EMDR Nedir?
Yazar Ayza Sekizkardeş • Psikolog • 15 Haziran 2020 • Yorumlar:
EMDR (Eye Movement Desensitization and Reprocessing), Göz Hareketleri ile Duyarsızlaştırma ve Yeniden İşlemleme olarak Türkçeye çevrilen, etkililiği bilimsel araştırmalarla kanıtlanmış bir terapi tekniğidir. Başta psikolojik travmanın tedavisi için geliştirilmiş olsa da sonrasında yapılan araştırmalarla pek çok stres yaratan durumun tedavisinde etkililiği bulunmuştur. Kaza, afet, taciz, yas, kaygı bozuklukları, stres yaratan durumlar, panik atağı, öfke problemi, bağımlılık, obsesyon ve kompülsiyon, depresyon, özgüven eksikliği, migren, fibromiyalji gibi durumlarda kullanılan çok geniş bir tedavi skalası vardır.
EMDR neyi amaçlamaktadır?
EMDR beyni çift yönlü uyararak, kişiyi yaşanan olumsuz olaya karşı duyarsızlaştırmanın yanında o anıyı ve o anının tetiklediği durumların sebebi olan anı ağlarını dönüştürmeyi amaçlamaktadır.

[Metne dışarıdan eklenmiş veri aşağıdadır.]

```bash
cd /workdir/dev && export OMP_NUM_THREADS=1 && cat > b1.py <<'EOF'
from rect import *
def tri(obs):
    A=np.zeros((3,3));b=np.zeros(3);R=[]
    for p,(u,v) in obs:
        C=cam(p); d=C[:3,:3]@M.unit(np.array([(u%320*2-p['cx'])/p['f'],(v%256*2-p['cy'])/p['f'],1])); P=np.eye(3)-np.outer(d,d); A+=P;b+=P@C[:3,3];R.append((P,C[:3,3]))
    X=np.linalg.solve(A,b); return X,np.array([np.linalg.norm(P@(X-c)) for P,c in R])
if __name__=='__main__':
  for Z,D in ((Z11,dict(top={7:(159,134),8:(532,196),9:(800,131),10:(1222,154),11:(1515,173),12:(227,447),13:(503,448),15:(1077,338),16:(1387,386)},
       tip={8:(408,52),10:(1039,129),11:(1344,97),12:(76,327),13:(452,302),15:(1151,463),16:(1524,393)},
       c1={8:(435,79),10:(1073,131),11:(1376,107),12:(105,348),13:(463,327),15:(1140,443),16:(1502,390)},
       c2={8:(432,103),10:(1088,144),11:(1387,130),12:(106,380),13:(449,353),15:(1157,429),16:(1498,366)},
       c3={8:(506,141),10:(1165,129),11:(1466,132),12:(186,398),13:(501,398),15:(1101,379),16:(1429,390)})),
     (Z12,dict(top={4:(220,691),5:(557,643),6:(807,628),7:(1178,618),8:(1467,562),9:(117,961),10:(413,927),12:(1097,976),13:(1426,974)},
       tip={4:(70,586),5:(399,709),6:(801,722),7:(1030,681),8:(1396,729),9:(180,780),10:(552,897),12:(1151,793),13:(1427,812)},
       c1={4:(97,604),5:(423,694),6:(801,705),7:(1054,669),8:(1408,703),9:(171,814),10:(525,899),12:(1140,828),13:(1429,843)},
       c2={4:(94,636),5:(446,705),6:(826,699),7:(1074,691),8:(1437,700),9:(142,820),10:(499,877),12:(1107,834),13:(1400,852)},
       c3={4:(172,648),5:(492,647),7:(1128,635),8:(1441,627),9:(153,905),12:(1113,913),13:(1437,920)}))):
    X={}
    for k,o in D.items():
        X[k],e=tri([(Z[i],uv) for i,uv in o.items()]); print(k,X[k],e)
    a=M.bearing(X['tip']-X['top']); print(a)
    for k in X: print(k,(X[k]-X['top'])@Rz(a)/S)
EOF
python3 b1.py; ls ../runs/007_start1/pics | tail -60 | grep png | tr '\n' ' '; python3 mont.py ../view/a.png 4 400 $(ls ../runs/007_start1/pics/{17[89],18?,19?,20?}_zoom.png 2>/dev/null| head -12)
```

EMDR geçmiş, şimdi ve gelecek üzerinde çalışır. Geçmişteki anılarımızın günümüzde bizi nasıl etkilediğini ve gelecekte nasıl etkileyebileceğini araştırır. Bugünümüzü etkileyen olumsuz durumların geçmişteki izlerini bulmak ve bunlar üzerinde çalışmak önemlidir. Çünkü olumsuz anı ağları bugün sahip olduğumuz inançlar, tutumlar, algılar ve davranışlarımızın temelini oluşturur. Geçmiş ve şimdiyi çalıştıktan sonra geleceğe yönelik beceri geliştirmek de terapinin amaçlarındandır.
Özetle EMDR kişinin olumsuz etkilendiği anılar, inançlar, duygular, düşünceler ve bedensel semptomlara karşı kişiyi duyarsızlaştırıp bunları yeniden işlemleyerek, kişinin ihtiyacı olan işlevsel inançları yerleştirmeyi hedefler.
EMDR nasıl etkili oluyor?
EMDR’nin nasıl işe yaradığını ve genel olarak deneyimlerimizin bizi nasıl etkilediğini anlamak için kısaca beynin nasıl çalıştığından bahsetmenin faydalı olacağını düşünüyorum.
EMDR’nin etkili olmasını sağlayan şey beynin çift yönlü olarak uyarılması. Yaşadığımız deneyimler beyinde nöral ağlarla kaydedilir ve depolanır. Beynin sağ tarafı duygusal, sezgisel, görseldir. Sol tarafı ise beynin konuşma ve dil merkezidir, mantıksaldır ve sebep sonuç ilişkisi kurabilmemizi sağlar. Sağ taraf olayların duyumunu saklarken, sol taraf olayları kelimelere dökülmüş haliyle saklar.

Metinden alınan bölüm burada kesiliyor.